The real solution of the cubic equation $$y^3-x\,y^2+x^3=0$$ is $$y=\frac{1}{3} \left(1-2 \cosh \left(\frac{1}{3} \cosh ^{-1}\left(\frac{25}{2}\right)\right)\right)\,x$$

Answer 3

You can factorise the expression $$ y^3-xy^2+x^3 $$ into a product of a linear and quadratic term: $$ y^3-xy^2+x^3=(y-m x)\big(y^2-(1-m)yx-m^{-1}x^2\big)\ , $$ where $\ m\ $ is the (unique) real root of the cubic polynomial $$ m^3-m^2+1\ , $$ the value of which is just the slope of the line Wolfram alpha returned in response to your request.

You can write the quadratic factor as $$ y^2-(1-m)yx-m^{-1}x^2=\pmatrix{y&x}\pmatrix{1&-\frac{1-m}{2}\\-\frac{1-m}{2}&\frac{-1}{m}}\pmatrix{y\\x}\ . $$ The matrix $$ \pmatrix{1&-\frac{1-m}{2}\\-\frac{1-m}{2}&\frac{-1}{m}} $$ of this quadratic form has eigenvalues $\ \frac{m-1+\sqrt{2+m^2+m}}{2m}\ $ and $\ \frac{m-1-\sqrt{2+m^2+m}}{2m}\ $, both of which are positive.
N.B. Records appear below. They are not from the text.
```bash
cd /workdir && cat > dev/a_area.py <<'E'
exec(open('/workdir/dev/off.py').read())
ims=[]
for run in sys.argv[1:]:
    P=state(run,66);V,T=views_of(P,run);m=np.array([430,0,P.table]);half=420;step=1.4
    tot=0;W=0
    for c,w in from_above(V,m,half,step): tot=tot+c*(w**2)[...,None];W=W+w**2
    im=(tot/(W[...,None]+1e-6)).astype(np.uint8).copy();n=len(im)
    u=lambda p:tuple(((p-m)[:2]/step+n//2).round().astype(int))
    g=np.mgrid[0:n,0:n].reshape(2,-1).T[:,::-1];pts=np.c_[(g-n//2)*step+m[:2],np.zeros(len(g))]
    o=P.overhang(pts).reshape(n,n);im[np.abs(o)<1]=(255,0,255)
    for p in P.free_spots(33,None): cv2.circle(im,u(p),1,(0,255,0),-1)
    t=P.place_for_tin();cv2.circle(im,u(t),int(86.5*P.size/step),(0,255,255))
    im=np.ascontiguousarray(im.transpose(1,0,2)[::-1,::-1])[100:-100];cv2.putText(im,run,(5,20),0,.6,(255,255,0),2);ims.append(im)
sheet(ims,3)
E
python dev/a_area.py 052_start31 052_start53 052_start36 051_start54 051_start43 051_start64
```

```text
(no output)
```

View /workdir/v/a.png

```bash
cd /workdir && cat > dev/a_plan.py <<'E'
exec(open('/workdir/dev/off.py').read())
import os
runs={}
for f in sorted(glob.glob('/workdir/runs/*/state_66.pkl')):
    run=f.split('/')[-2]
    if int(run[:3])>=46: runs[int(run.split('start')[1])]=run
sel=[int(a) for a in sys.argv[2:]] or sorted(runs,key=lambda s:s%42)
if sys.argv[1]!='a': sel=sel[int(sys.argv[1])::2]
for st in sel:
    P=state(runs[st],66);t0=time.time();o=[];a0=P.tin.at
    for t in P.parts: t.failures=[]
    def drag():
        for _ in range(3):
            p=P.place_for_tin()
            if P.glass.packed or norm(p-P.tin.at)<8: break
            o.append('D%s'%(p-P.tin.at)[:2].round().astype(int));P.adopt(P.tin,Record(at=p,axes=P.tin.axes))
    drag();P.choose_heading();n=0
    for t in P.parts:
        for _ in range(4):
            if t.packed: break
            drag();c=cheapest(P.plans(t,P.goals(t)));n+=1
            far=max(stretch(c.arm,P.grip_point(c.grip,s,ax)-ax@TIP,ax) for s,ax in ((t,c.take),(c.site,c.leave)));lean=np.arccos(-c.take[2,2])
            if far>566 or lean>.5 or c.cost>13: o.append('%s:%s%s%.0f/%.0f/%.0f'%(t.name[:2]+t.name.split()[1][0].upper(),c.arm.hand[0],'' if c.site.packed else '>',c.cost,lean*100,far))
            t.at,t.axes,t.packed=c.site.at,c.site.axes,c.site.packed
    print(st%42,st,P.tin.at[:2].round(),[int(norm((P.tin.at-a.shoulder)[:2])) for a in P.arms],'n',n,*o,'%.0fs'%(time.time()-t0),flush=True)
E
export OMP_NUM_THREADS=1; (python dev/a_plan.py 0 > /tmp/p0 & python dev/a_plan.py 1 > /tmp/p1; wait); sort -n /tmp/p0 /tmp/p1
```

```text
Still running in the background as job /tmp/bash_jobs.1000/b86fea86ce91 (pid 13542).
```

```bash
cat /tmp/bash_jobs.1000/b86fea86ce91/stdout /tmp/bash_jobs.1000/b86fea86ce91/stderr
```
The matrix is therefore positive definite, and the quadratic form $\ y^2-(1-m)yx-m^{-1}x^2\ $ is strictly positive for all real $\ x\ $ and $\ y\ $ except $\ x=y=0\ $.

Thus, the only way the equation \begin{align} 0&=y^3-xy^2+x^3\\ &=(y-m x)\big(y^2-(1-m)yx-m^{-1}x^2\big) \end{align} can be satisfied is if $\ y=mx\ $.